他避重就轻,“她跟秦渊对上眼了,我说了两句重话。”
韩雪雯视线凌冽,仍旧在探究,“然后呢?”
“要什么然后。”霍危语气淡淡,“我对秦家一直有意见,任清歌是我从小看着长大的,我不想她羊入虎口,意见不合就吵起来了,仅此而已。”
韩雪雯捏着手机。
看那条消息。
怎么看怎么奸情十足。
她很想回一句试探,但是这样做太过分了。
霍危的脾气不是没有底线。
韩雪雯平静下来,说起婚事。
“阿危,你都三十一了,多管管你自己的事。”
霍危,“算命的不是说我情路坎坷么,我顺其自然,不跟神明抵抗。”
韩雪雯生气,“所以我不是叫大师给你算了个危字吗?压一压你情路上的牛鬼蛇神。”
对这话,霍危听一次笑一次。
“没压住。”
韩雪雯脸色古怪,“清歌跟谁好是她的自由,你少去插手,从现在开始我给你安排的千金,你要配合我跟她们见面,争取在年前定下关系。”
霍危对这样的事毫无兴趣。
“你跟爸看着办。”
韩雪雯嗯了一声,随口道,“你知道你外公家有个亲戚,跟你差不多大,前年结婚生了个女儿。”
霍危没印象,顺着往下接,“他怎么。”
“他婚后不老实,在外面包了个情妇,爱她爱得不得了。”
“哦。”
“情妇怀了个儿子,上门逼宫,结果失足从楼上掉下来,一尸两命。”
霍危听出了警告。
他眼底一点波动都没有,认真开车。
韩雪雯,“你外公什么地位,你心里清楚,见不得家里出这种伤风败俗的事,那情妇不是真失足,你心里明白吧?”

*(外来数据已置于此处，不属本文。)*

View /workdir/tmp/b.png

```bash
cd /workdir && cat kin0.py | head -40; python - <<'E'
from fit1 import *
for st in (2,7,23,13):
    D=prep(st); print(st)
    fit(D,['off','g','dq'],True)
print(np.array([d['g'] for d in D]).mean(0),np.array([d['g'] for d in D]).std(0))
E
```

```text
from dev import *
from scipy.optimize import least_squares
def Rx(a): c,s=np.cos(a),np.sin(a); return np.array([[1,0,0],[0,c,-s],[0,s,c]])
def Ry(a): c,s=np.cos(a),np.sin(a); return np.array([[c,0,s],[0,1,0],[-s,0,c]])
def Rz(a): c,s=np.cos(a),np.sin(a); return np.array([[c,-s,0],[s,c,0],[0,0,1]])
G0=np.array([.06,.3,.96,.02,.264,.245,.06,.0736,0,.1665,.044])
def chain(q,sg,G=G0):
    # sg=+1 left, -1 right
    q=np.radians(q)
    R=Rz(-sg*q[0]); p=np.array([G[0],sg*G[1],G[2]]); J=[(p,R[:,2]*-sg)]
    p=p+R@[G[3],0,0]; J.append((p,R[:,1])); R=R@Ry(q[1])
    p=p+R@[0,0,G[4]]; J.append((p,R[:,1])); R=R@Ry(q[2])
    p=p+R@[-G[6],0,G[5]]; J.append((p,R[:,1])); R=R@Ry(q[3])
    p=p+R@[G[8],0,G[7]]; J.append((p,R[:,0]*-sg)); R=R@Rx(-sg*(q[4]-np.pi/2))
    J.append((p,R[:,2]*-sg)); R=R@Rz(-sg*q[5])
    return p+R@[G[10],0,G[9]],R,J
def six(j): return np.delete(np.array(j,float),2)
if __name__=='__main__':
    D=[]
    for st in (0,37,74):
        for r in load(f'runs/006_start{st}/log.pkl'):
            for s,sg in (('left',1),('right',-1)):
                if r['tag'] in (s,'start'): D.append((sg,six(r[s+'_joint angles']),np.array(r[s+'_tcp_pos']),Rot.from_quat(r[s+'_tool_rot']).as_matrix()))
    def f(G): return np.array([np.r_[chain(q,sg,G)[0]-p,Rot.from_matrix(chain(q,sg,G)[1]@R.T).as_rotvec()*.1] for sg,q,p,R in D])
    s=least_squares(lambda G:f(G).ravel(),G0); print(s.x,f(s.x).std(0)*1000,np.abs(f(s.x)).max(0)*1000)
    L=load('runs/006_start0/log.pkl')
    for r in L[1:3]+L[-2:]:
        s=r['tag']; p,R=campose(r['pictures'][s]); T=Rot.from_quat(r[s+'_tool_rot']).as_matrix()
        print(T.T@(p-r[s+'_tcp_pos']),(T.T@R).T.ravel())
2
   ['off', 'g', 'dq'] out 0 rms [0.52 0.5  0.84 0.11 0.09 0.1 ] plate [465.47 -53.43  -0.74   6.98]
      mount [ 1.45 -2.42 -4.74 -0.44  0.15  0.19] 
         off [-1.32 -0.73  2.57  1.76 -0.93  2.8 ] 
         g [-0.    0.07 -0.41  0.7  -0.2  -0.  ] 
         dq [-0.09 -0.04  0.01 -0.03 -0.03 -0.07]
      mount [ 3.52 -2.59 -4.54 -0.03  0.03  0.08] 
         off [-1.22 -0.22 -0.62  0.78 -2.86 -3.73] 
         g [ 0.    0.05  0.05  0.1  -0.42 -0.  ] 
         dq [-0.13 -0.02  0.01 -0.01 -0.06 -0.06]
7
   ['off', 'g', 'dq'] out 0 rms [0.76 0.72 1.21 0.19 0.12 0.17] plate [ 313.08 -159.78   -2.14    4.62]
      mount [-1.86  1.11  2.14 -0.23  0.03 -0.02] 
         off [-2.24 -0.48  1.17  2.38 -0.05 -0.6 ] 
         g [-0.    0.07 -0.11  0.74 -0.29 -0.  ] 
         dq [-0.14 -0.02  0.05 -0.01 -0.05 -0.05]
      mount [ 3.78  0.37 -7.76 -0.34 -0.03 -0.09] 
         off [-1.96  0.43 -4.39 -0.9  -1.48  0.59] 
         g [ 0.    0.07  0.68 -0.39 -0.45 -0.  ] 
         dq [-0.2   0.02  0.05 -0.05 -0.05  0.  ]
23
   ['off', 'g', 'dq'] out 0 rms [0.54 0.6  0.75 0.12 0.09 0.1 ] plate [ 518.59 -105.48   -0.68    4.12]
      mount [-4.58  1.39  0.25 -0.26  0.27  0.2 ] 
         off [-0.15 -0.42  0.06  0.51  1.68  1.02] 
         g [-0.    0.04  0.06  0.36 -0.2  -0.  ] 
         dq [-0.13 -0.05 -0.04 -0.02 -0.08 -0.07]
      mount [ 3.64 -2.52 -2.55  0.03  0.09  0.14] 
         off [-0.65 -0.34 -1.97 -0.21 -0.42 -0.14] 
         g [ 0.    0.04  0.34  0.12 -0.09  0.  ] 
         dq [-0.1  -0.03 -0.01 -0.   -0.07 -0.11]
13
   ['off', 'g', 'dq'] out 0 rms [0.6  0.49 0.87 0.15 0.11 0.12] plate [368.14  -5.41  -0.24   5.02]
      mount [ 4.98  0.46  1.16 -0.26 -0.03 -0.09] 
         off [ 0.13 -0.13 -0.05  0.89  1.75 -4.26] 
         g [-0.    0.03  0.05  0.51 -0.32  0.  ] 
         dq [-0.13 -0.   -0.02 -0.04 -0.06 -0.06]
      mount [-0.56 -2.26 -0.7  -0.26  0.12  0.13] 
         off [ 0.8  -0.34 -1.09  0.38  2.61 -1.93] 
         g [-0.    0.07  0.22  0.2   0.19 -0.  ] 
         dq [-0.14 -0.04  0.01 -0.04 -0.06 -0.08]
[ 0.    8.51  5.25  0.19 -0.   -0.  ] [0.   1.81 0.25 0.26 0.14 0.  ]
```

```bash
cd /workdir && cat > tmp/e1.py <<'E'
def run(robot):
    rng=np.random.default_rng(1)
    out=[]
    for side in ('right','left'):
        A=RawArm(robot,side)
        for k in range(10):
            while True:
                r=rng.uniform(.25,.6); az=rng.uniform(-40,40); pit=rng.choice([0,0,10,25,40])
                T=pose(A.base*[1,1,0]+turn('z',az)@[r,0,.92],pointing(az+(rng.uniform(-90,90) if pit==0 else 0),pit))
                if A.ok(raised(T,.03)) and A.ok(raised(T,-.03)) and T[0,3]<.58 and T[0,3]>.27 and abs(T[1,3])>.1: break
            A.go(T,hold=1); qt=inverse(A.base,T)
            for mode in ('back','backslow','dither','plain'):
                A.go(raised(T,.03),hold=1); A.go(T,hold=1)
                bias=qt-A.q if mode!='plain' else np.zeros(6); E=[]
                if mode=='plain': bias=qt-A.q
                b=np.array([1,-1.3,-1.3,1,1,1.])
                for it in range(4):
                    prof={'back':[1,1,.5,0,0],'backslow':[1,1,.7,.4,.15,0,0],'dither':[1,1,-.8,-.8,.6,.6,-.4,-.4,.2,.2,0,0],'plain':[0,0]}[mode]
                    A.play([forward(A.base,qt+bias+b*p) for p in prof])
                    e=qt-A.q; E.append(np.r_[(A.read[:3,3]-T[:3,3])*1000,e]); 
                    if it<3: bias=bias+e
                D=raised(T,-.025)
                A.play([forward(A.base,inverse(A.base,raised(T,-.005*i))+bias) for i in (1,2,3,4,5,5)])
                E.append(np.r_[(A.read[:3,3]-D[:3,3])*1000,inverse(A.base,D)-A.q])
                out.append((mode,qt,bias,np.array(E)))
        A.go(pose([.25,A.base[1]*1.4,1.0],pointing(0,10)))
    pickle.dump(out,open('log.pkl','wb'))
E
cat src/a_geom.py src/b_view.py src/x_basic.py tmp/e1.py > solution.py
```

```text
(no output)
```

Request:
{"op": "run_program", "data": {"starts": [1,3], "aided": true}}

知道他明白,韩雪雯还是说得直白,“在家族面前,情妇是最廉价的,是随时都要做好准备的牺牲品,但好歹是人命,要是我,我就乖一点,不犯这种低级错误。”
霍危脚下一用力,车子急刹。
韩雪雯整个人往后一仰,差点闪到腰。
“你干什么!”
霍危云淡风轻道,“到家了。”
他慢条斯理解开安全带,脸上毫无半点不该有的情绪。
韩雪雯一肚子闷气,发不出来。
……
任清歌没收到霍危的信息,就当他默认了。
没几天后,任世昌从外省回来。
他精神颓靡不少,任清歌猜测,“是没有治好吗?”
任世昌点头,魂不守舍,“没有治好。”
任清歌安慰他,“没事的爸,你尽力就好了,不要内疚。”
任世昌顿时老泪纵横。
他捂着脸哭,把任清歌吓一跳。
她就没见过父亲哭成这样。
甚至在害怕。
任世昌擦去眼泪,抓住任清歌的手,“清歌……”
任清歌感觉他有话对自己说,却又很害怕不敢说。
“怎么了爸?”任清歌担忧,“你不要吓我。”
任世昌咬牙,摇摇头,“没什么,我是想说,虽然没治好,但是他们给了我很大一笔报酬。”
“多少钱?”
“两百万。”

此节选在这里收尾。